Pourquoi ne peut-il en être qu’ainsi dans l’Eglise ? La réponse nous vient encore de Jésus : le Fils de l’homme n’est pas venu pour être servi, mais pour servir, et donner sa vie en rançon pour la multitude. La raison à cet impératif de service n’est pas pratique ; elle n’en est pas davantage technique. Elle est théologique : Dieu agit ainsi avec nous en son Fils Jésus. Si Dieu lui-même sert l’homme au point d’offrir sa vie pour lui, comment l’homme, qui n’est pas Dieu, pourrait-il ne pas servir l’humanité ? Il est impossible de se réclamer du Serviteur parfait sans se faire serviteur à notre tour. Il aurait dû être impossible d’abuser qui que ce soit en se présentant comme serviteur du Christ Jésus. Mais peut-être avaient-ils mal compris la notion de service jusqu’au don de sa propre vie, ceux qui ont sacrifié la vie d’innocents !

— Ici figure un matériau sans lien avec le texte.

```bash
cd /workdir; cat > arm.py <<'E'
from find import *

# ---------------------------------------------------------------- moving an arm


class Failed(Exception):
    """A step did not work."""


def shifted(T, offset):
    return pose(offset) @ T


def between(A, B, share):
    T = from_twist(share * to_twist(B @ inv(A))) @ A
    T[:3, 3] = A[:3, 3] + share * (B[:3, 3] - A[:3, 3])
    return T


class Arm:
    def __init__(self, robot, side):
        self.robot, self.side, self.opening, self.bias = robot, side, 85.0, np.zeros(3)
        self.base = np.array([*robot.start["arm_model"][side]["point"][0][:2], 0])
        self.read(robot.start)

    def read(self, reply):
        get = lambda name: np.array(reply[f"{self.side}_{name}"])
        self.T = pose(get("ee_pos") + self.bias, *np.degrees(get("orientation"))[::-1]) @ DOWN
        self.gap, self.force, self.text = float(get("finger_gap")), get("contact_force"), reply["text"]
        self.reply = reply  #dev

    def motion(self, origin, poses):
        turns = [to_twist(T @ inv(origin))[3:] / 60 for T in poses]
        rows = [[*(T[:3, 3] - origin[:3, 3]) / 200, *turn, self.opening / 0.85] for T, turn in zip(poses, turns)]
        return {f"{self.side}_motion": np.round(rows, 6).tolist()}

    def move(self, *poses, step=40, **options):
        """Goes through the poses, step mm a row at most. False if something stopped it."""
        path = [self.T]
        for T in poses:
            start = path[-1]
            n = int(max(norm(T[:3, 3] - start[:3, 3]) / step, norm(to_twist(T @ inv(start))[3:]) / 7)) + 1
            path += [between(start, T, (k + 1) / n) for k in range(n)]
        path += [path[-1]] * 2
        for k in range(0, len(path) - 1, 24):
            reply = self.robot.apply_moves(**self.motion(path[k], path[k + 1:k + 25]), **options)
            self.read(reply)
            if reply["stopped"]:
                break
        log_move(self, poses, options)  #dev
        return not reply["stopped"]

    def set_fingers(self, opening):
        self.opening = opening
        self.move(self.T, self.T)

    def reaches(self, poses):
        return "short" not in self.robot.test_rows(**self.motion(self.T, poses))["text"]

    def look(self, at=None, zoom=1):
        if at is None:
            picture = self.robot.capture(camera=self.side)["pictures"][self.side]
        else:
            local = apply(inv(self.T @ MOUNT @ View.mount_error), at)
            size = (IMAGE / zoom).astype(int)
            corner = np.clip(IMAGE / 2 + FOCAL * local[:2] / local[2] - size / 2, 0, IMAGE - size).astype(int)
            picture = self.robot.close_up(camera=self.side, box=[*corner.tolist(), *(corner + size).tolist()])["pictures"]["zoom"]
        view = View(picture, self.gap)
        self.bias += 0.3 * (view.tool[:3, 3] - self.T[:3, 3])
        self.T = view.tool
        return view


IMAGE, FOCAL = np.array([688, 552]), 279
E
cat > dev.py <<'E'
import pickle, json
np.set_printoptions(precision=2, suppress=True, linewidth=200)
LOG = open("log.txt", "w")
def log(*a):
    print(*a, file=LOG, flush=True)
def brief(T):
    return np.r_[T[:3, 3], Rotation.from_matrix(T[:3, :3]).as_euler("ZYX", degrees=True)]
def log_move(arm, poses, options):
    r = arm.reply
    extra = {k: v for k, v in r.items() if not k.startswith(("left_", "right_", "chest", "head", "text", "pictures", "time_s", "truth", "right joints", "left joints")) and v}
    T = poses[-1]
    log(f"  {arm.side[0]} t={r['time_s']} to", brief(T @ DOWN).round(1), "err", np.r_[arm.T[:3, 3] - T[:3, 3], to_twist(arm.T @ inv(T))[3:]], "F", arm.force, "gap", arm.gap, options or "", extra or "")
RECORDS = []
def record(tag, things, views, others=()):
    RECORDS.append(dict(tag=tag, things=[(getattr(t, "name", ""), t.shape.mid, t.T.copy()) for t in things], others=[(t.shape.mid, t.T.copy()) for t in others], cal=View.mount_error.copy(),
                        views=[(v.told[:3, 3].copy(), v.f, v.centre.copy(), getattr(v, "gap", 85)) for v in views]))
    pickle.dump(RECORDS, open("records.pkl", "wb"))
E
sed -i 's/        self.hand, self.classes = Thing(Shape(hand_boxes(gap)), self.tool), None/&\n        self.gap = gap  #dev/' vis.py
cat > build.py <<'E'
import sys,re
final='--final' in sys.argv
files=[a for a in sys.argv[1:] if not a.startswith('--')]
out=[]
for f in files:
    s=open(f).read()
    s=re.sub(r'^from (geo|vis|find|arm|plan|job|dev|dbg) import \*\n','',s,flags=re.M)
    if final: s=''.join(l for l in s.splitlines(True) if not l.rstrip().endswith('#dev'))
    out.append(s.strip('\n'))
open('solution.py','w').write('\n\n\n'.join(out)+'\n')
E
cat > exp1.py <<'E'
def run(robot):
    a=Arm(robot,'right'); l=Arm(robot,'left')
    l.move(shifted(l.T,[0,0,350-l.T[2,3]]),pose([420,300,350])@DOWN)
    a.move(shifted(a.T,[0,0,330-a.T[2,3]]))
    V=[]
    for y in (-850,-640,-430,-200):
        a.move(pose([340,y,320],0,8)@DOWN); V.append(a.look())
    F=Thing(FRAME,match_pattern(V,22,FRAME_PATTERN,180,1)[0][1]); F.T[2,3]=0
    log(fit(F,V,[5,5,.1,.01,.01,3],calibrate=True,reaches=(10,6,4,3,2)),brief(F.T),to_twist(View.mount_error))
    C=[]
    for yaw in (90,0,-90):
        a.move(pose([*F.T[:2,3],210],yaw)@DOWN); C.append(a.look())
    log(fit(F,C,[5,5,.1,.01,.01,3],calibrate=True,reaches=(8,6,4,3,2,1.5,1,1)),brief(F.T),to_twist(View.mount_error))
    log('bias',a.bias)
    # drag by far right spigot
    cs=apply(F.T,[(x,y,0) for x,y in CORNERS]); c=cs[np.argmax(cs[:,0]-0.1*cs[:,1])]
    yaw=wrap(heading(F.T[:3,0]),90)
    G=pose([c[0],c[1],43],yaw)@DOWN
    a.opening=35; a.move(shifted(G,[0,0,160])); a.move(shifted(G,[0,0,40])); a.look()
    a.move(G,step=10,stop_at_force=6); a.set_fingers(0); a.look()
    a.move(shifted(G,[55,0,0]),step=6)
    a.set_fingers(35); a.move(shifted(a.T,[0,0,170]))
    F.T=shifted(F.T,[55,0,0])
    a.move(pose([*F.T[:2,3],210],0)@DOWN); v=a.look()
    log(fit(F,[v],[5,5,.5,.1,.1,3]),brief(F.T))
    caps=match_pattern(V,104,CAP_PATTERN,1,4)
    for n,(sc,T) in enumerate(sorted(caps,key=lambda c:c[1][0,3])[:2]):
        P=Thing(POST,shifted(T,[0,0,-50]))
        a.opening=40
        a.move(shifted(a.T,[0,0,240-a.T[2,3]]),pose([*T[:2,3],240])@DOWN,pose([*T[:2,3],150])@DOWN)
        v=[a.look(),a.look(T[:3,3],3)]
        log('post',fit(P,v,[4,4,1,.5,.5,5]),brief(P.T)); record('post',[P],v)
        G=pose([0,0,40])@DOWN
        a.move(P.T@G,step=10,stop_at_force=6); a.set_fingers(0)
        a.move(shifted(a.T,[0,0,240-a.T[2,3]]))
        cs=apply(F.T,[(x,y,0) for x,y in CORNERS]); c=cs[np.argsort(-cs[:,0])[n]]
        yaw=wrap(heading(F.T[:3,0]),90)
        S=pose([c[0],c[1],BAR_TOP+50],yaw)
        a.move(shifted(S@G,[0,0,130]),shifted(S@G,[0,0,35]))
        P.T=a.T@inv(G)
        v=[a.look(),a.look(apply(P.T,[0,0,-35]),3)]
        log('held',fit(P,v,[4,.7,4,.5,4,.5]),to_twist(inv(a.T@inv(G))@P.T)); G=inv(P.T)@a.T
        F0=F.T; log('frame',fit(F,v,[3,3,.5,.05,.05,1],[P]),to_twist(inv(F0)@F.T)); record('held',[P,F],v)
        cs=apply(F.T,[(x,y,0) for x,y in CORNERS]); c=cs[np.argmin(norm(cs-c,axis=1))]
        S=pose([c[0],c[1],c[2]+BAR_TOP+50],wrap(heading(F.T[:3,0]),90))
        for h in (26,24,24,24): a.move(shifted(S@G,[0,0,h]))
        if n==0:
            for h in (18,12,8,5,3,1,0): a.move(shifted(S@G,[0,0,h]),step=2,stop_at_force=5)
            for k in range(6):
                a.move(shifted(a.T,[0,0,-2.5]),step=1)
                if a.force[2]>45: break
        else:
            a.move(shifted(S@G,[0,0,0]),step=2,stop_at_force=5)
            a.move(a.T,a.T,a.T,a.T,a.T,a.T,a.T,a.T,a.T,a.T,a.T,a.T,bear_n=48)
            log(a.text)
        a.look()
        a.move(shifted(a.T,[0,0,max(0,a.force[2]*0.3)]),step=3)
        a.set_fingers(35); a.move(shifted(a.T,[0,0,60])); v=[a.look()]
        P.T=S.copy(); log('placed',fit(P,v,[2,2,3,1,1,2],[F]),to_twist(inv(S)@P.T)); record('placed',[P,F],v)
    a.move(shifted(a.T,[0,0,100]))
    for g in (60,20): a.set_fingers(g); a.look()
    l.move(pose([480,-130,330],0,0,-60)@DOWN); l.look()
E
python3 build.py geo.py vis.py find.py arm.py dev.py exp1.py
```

Ils avaient tout pour bien
comprendre, et pourtant certains se sont fourvoyés, entrainant l’Eglise tout
entière sur la pente glissante du déni et de l’irrespect du plus petit. Nous avons
tout aujourd’hui, et bien plus encore qu’auparavant, puisque nous avons la
connaissance de l’innommable. Qu’allons-nous faire ? Allons-nous nous
réfugier derrière un « ce n’est pas moi, ce sont les autres » ? Derrière
un « Oui, mais ça, c’était avant » ? ou encore derrière un « Oui,
bon, mais ailleurs ça s’est fait aussi, et en pire » ? Ou bien
allons-nous ensemble retravailler cette théologie du service qui doit être
notre ligne de conduite et notre fierté ? Baptisés, quelle que soit notre
place dans l’Eglise, nous avons comme vocation première celle d’être serviteur
du Christ et de nos frères. Si nous désirons être saints, il ne nous faut rien
de plus que de désirer et d’être vraiment serviteurs de tous, pour un monde
meilleur, pour une Eglise toujours plus sûre. Amen.